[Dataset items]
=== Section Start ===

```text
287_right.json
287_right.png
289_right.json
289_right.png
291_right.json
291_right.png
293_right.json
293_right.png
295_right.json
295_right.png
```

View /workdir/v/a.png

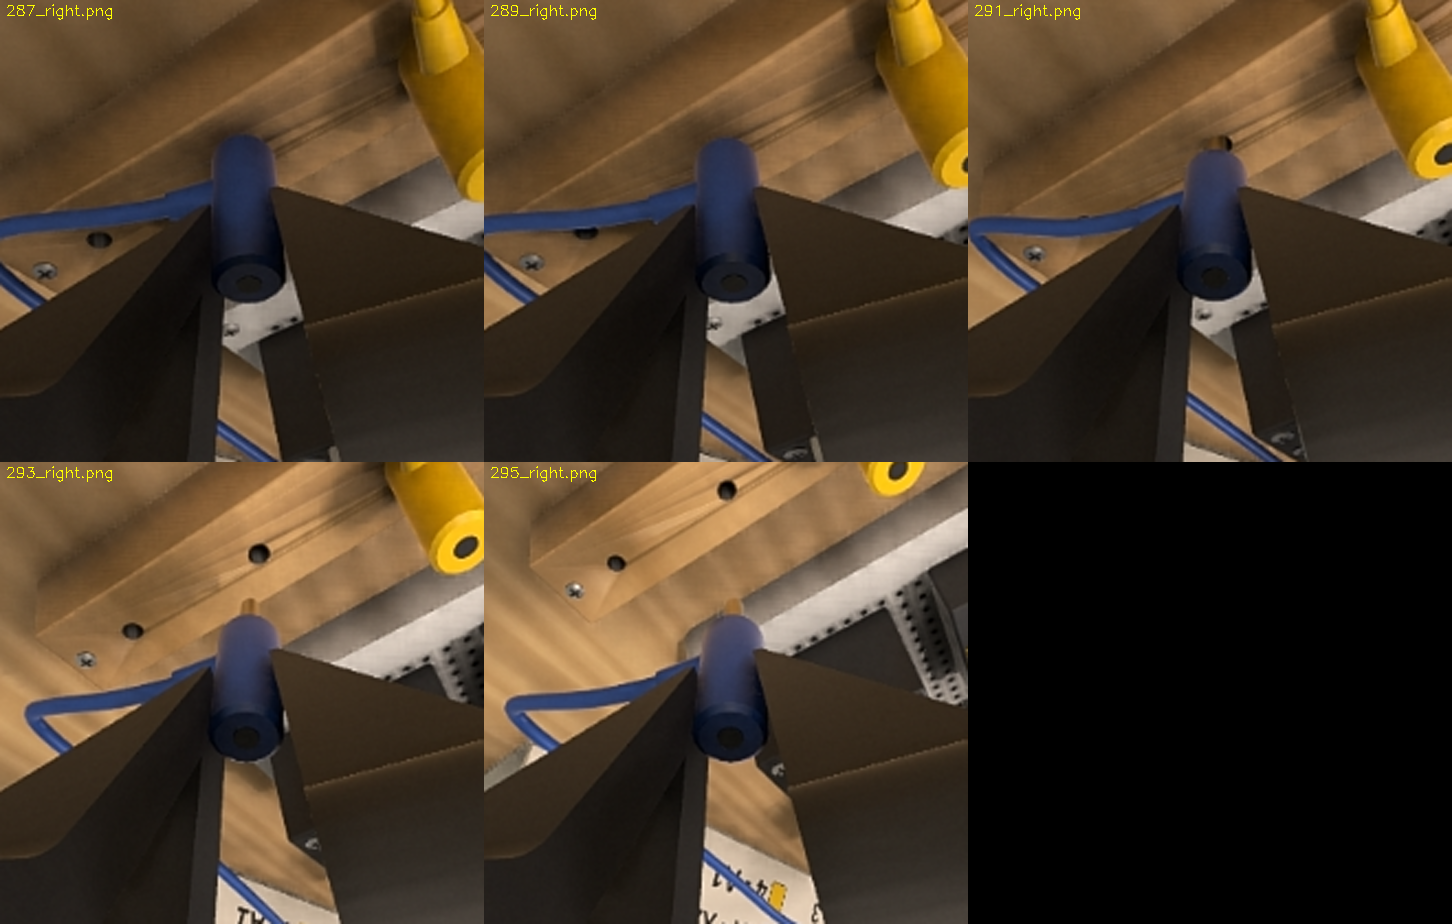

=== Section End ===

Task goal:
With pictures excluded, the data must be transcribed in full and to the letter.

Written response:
```text
287_right.json
287_right.png
289_right.json
289_right.png
291_right.json
291_right.png
293_right.json
293_right.png
295_right.json
295_right.png
```

View /workdir/v/a.png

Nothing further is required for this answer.